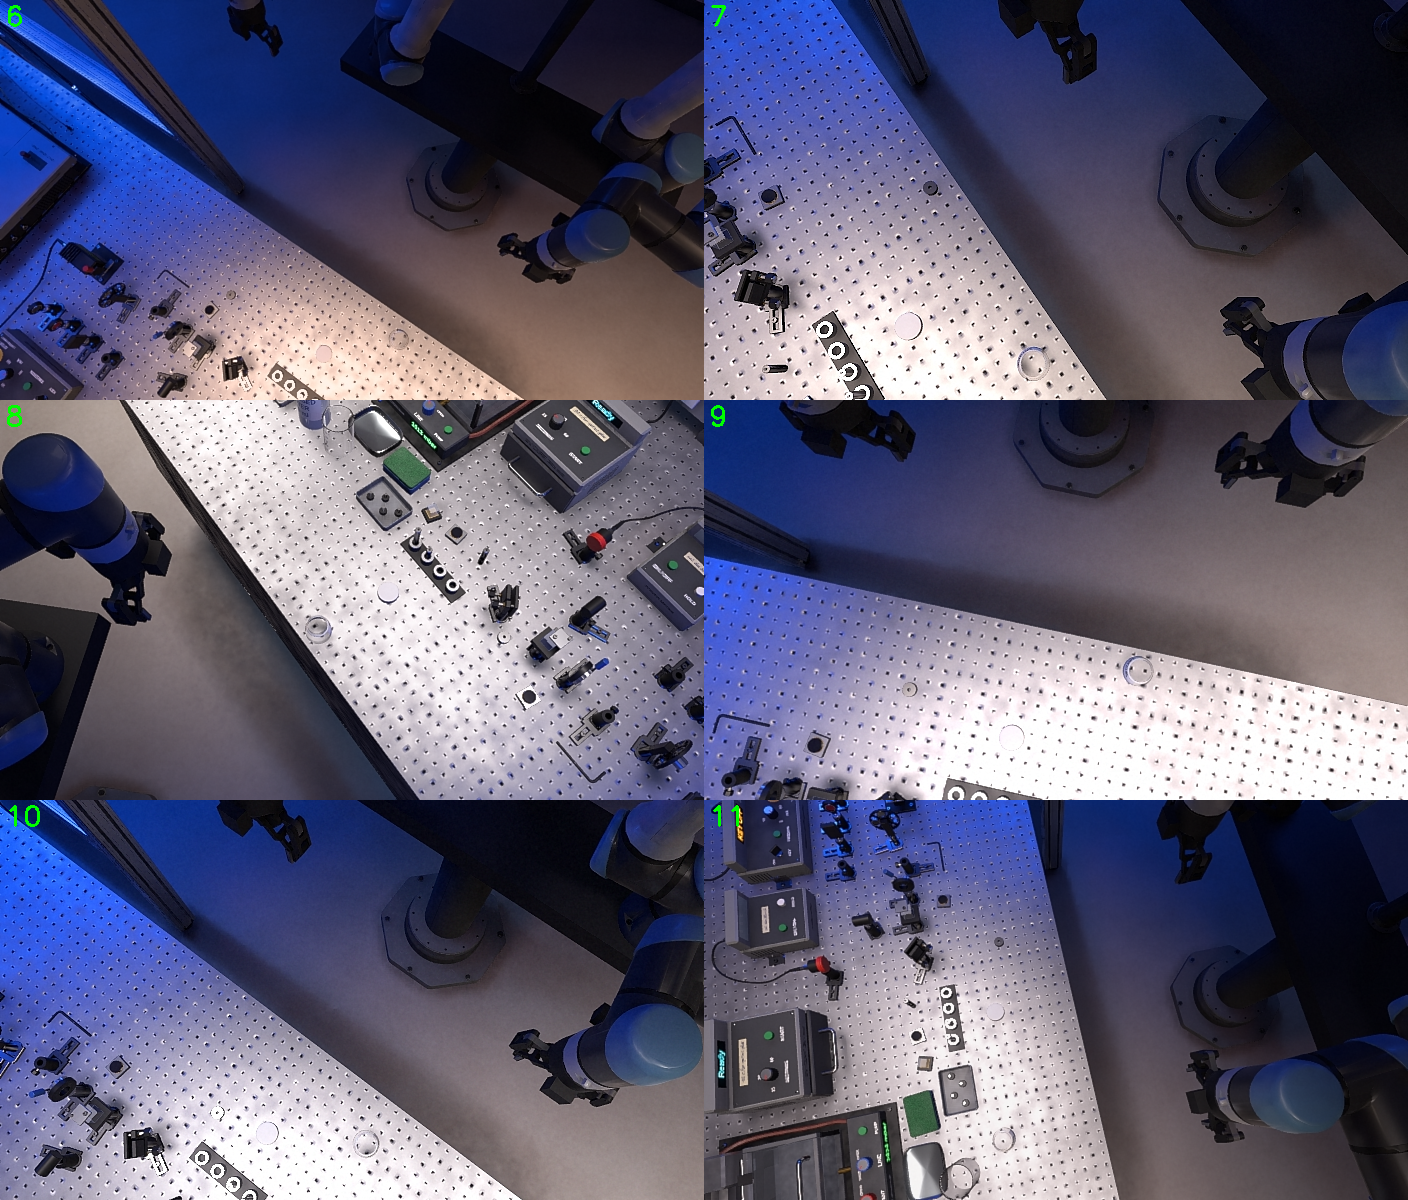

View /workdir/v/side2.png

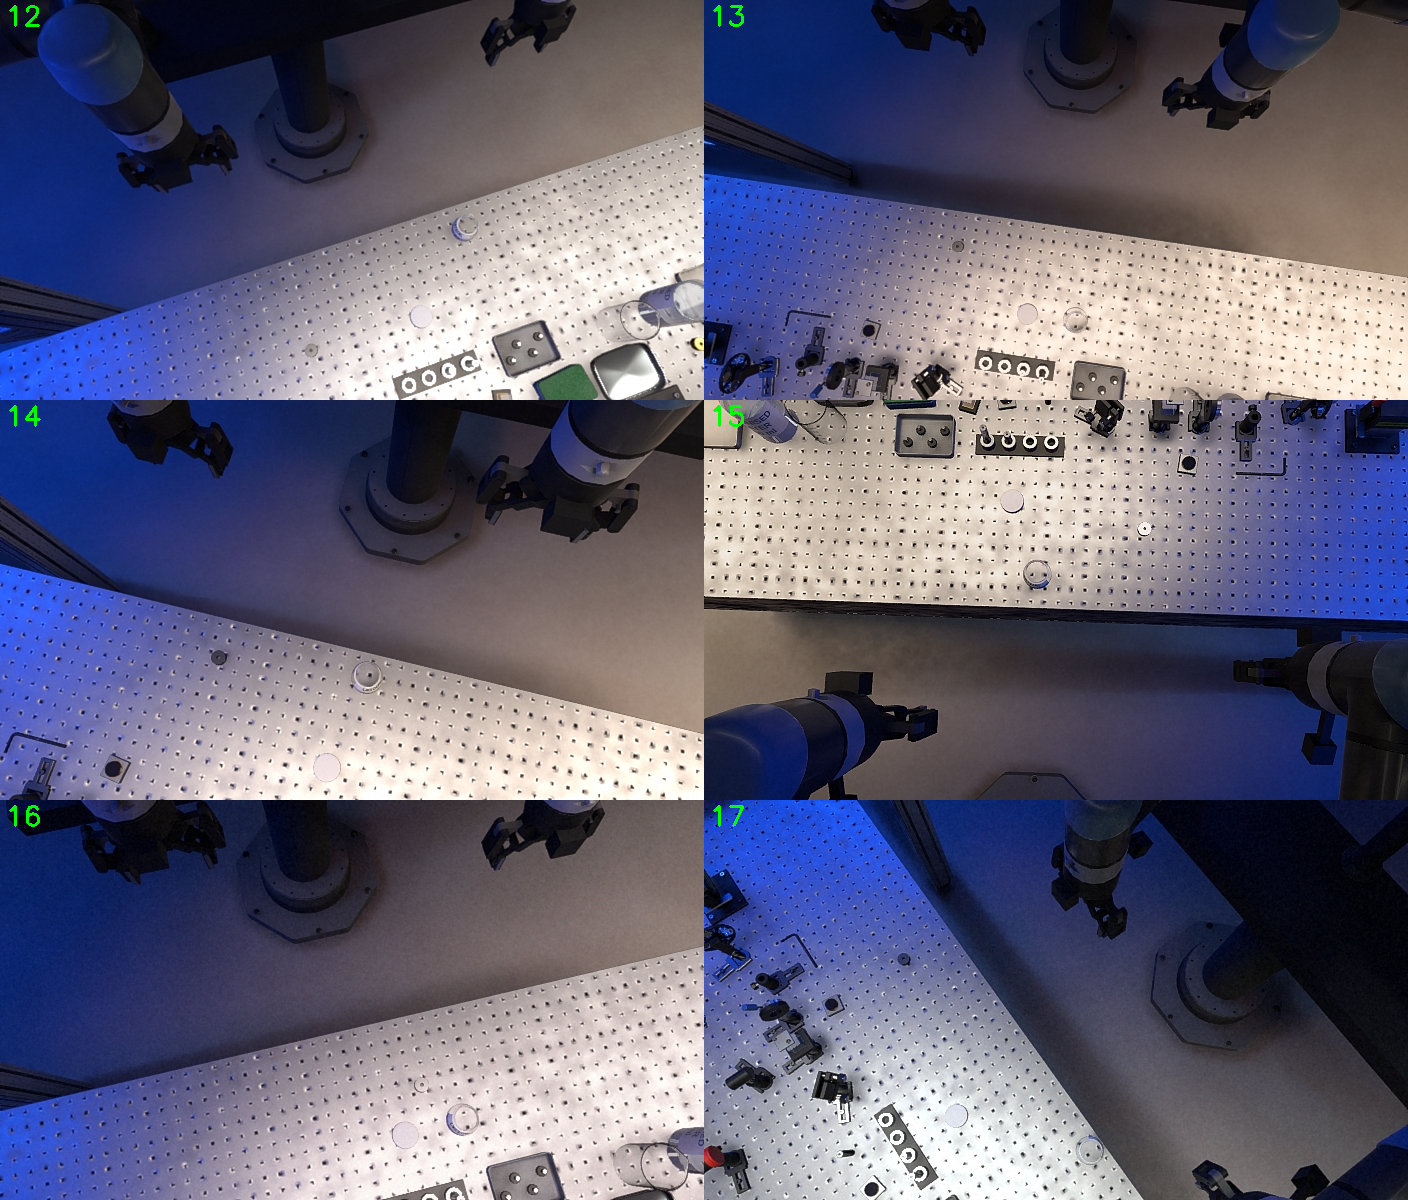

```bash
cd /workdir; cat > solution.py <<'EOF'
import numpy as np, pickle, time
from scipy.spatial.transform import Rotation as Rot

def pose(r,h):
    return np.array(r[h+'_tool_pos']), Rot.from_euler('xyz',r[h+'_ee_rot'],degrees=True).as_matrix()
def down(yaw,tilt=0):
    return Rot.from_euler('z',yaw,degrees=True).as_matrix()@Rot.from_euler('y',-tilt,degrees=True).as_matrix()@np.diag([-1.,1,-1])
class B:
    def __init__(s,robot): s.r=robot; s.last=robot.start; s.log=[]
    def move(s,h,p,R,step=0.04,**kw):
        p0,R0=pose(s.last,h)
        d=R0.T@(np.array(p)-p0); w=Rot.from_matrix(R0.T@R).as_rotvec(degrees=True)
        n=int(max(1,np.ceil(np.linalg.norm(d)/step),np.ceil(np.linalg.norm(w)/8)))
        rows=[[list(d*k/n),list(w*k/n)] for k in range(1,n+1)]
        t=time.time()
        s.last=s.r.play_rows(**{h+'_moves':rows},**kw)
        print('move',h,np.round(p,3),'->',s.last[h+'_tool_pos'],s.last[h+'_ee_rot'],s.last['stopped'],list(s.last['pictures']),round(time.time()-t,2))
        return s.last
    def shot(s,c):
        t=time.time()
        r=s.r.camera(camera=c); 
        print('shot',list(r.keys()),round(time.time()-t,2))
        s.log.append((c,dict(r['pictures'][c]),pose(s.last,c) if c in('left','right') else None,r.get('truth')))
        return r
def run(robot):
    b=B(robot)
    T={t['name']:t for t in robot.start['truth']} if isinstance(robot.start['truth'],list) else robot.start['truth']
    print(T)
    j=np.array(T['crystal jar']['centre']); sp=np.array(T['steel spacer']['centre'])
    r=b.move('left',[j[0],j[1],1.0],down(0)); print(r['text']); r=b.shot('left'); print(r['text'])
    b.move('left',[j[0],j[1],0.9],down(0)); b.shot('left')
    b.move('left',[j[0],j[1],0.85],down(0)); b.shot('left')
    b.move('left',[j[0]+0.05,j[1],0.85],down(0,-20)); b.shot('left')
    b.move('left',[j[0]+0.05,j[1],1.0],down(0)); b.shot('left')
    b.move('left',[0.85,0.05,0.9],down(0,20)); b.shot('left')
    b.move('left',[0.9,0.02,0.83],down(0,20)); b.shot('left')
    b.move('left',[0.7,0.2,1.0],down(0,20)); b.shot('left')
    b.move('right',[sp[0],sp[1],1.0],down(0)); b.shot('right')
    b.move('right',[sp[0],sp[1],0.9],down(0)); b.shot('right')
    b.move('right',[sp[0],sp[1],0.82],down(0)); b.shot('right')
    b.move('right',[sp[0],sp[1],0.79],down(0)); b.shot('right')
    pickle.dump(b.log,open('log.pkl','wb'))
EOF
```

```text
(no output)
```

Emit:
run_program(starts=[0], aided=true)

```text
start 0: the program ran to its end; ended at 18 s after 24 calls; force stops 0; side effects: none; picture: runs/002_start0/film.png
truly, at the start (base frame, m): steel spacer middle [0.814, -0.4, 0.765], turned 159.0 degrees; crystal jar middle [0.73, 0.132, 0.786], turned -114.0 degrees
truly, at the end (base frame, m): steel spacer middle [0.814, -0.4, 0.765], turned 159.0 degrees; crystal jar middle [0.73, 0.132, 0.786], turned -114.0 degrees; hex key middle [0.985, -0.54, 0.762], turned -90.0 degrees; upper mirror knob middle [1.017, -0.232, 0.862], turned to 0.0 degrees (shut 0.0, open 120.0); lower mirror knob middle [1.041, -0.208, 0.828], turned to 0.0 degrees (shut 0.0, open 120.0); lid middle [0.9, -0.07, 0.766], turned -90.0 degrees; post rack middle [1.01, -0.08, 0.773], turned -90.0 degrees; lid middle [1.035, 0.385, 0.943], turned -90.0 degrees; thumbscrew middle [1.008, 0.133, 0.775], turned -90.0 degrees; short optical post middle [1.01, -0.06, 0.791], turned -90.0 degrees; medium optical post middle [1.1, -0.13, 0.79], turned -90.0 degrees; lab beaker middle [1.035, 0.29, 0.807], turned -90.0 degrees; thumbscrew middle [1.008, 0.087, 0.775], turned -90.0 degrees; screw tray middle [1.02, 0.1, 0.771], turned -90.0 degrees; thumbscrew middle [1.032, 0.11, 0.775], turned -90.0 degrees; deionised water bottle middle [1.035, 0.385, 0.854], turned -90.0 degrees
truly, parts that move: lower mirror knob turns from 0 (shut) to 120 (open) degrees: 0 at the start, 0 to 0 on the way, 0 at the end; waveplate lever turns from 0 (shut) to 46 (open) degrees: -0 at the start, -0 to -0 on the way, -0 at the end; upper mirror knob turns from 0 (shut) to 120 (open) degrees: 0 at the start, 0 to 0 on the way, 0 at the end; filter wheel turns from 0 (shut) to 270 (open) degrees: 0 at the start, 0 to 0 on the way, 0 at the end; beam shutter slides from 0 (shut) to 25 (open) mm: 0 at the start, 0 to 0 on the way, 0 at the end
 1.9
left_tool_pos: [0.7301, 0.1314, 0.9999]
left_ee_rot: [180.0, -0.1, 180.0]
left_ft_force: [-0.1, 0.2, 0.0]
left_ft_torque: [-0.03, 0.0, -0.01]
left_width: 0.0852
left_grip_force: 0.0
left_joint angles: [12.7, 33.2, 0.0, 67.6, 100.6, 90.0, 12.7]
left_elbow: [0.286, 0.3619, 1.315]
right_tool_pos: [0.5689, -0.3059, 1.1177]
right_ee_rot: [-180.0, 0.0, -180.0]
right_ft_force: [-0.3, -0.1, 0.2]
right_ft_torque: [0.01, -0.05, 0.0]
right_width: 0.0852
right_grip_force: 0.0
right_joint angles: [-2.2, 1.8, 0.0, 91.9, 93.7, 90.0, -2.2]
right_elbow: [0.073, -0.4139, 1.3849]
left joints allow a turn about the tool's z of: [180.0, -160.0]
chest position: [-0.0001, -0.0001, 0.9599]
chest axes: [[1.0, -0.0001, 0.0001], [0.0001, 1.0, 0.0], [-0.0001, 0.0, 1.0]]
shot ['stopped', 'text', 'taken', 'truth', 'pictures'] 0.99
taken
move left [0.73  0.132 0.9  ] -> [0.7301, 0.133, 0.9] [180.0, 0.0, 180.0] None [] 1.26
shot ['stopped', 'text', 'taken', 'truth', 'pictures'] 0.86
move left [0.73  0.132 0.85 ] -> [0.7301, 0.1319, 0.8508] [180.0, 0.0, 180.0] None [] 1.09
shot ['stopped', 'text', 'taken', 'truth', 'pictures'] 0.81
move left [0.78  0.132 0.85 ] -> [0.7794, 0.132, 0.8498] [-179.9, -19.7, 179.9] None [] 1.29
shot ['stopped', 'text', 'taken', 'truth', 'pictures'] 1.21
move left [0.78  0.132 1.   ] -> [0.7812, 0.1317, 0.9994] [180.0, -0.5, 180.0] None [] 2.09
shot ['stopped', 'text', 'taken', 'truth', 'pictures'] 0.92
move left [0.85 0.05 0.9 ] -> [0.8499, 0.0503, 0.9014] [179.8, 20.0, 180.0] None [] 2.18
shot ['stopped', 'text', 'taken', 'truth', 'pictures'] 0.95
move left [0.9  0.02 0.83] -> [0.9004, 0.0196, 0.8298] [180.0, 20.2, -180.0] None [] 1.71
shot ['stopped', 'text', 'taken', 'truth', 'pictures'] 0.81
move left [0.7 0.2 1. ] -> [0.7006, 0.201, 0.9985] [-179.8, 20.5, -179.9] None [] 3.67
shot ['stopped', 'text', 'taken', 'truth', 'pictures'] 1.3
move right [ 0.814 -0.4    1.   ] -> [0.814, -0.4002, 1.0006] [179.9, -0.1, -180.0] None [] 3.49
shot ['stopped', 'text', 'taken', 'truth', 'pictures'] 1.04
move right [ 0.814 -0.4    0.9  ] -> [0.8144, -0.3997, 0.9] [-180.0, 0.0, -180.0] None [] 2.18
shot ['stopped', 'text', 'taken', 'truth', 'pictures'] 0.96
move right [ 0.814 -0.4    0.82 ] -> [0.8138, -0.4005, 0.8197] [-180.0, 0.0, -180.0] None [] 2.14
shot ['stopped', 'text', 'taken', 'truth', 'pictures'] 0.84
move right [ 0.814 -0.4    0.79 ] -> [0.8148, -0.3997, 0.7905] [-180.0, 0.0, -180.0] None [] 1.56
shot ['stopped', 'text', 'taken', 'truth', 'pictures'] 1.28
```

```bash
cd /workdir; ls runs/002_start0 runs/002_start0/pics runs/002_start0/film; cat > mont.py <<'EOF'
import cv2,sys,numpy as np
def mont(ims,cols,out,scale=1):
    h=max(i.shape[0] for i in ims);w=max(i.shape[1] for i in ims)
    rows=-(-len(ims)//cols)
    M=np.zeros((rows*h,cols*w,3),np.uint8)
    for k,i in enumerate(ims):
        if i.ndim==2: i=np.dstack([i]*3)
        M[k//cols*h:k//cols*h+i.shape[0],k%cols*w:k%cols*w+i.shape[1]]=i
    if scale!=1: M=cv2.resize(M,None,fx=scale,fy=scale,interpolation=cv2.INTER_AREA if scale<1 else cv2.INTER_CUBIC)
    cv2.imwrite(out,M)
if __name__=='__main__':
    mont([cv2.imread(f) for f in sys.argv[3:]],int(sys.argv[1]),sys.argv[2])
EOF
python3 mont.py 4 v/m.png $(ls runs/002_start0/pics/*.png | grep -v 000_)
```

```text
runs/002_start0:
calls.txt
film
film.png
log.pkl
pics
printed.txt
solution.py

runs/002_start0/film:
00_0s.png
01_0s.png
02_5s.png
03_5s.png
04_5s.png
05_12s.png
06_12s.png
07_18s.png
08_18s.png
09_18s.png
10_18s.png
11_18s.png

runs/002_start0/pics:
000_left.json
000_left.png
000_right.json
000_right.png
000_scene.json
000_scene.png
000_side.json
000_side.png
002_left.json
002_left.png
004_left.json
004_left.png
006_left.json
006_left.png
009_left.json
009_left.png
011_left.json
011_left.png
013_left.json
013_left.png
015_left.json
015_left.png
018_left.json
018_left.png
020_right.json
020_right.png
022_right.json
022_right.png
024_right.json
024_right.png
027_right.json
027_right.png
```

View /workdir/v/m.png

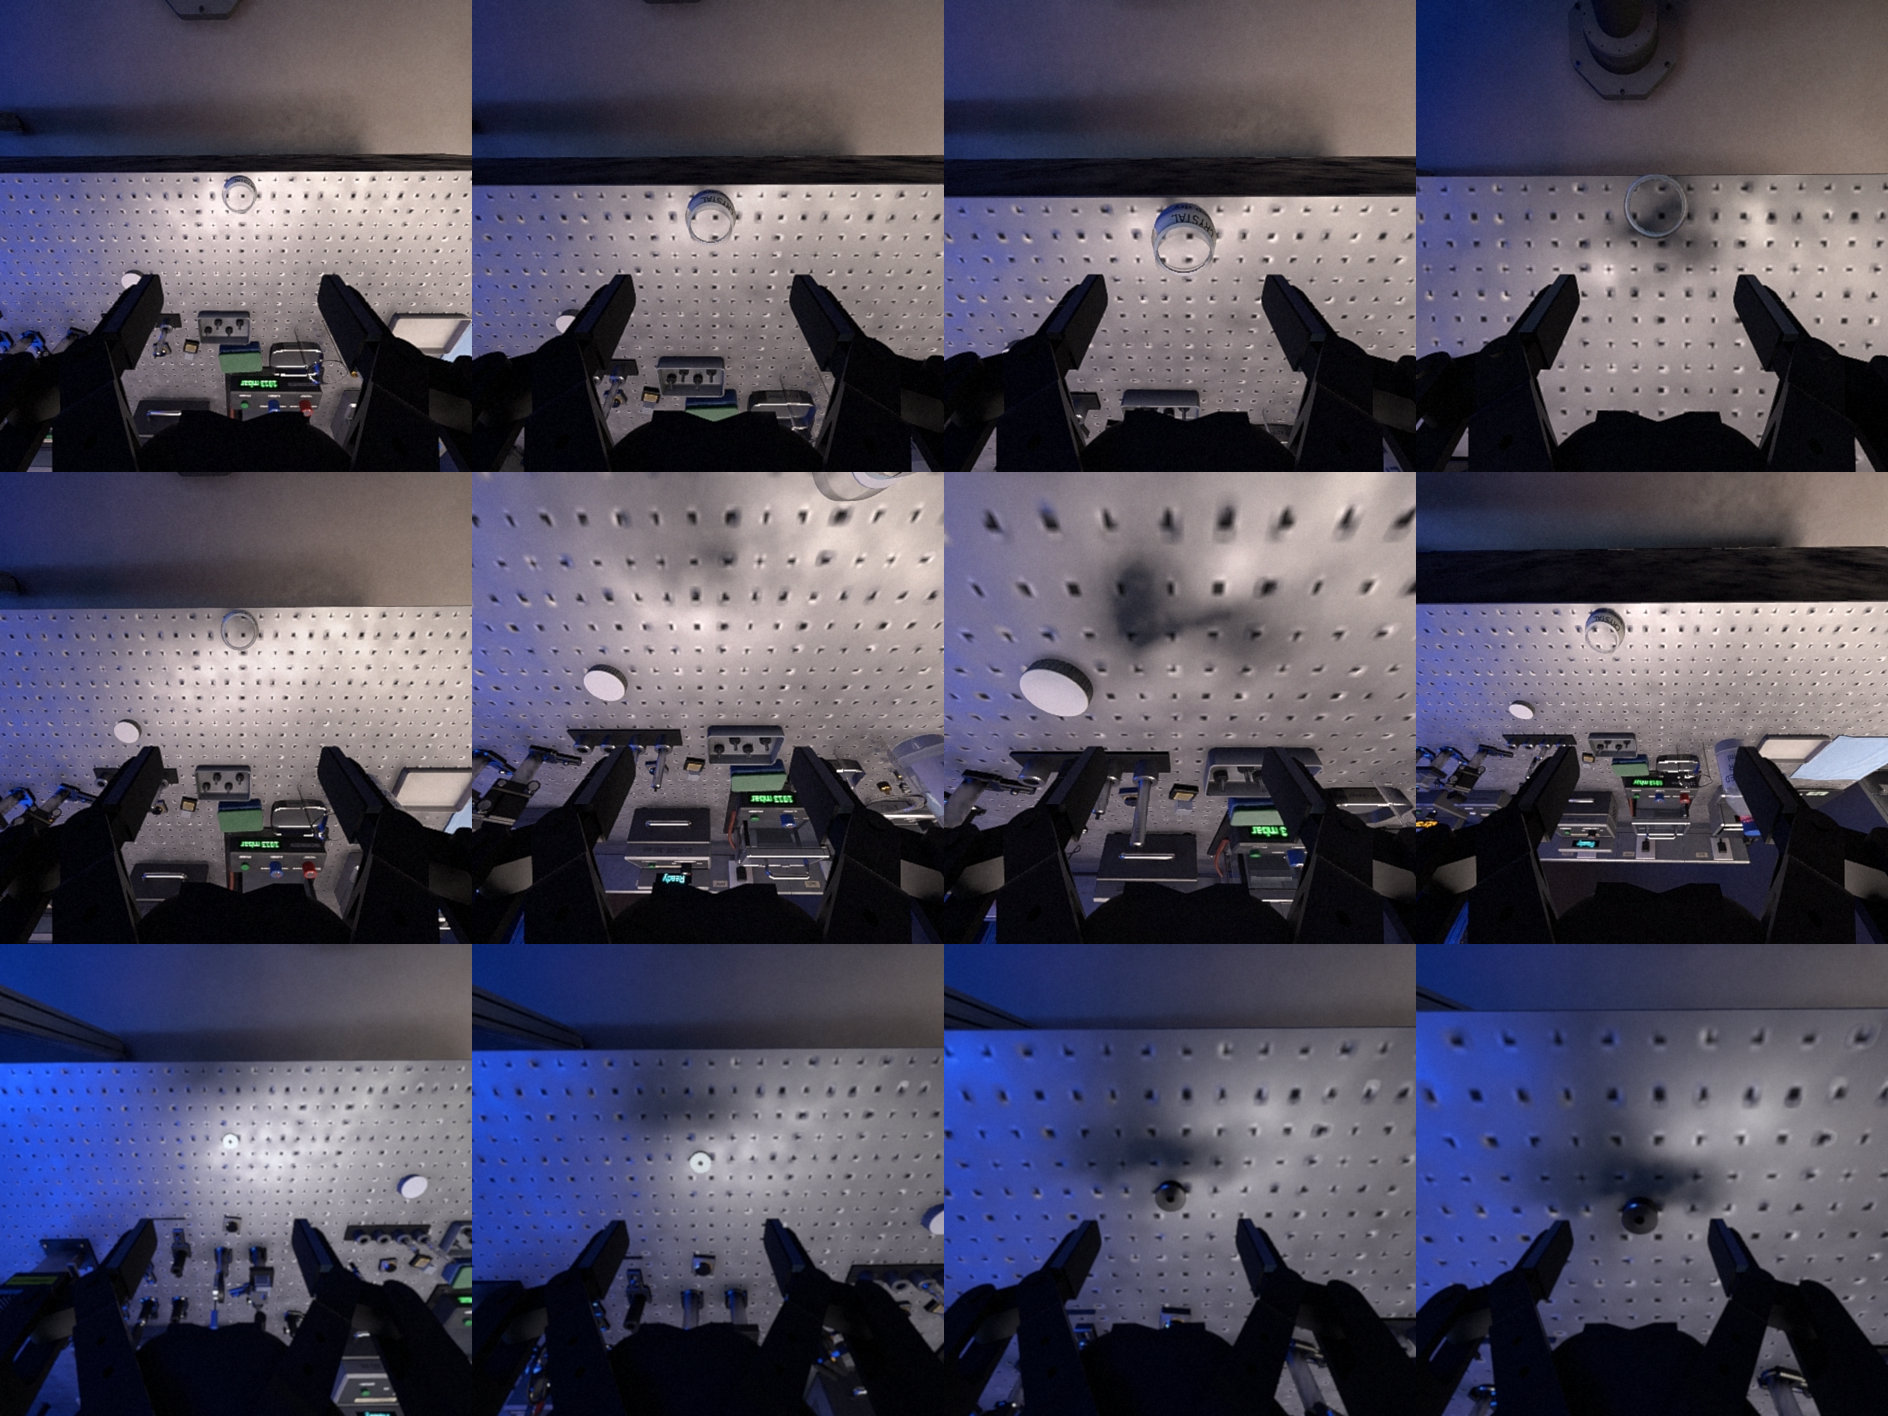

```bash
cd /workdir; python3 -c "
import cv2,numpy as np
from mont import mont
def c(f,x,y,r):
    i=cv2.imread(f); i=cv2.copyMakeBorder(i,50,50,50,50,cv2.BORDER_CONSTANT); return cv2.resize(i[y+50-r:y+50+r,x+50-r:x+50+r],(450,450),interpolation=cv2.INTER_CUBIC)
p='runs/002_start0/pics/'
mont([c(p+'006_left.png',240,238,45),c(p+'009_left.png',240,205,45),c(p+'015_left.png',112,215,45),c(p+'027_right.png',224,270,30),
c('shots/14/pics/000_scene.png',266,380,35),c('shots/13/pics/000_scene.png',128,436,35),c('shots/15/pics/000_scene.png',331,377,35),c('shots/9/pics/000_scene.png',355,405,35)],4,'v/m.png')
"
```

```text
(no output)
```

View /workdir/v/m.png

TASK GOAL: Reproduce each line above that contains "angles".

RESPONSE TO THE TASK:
left_joint angles: [12.7, 33.2, 0.0, 67.6, 100.6, 90.0, 12.7]
right_joint angles: [-2.2, 1.8, 0.0, 91.9, 93.7, 90.0, -2.2]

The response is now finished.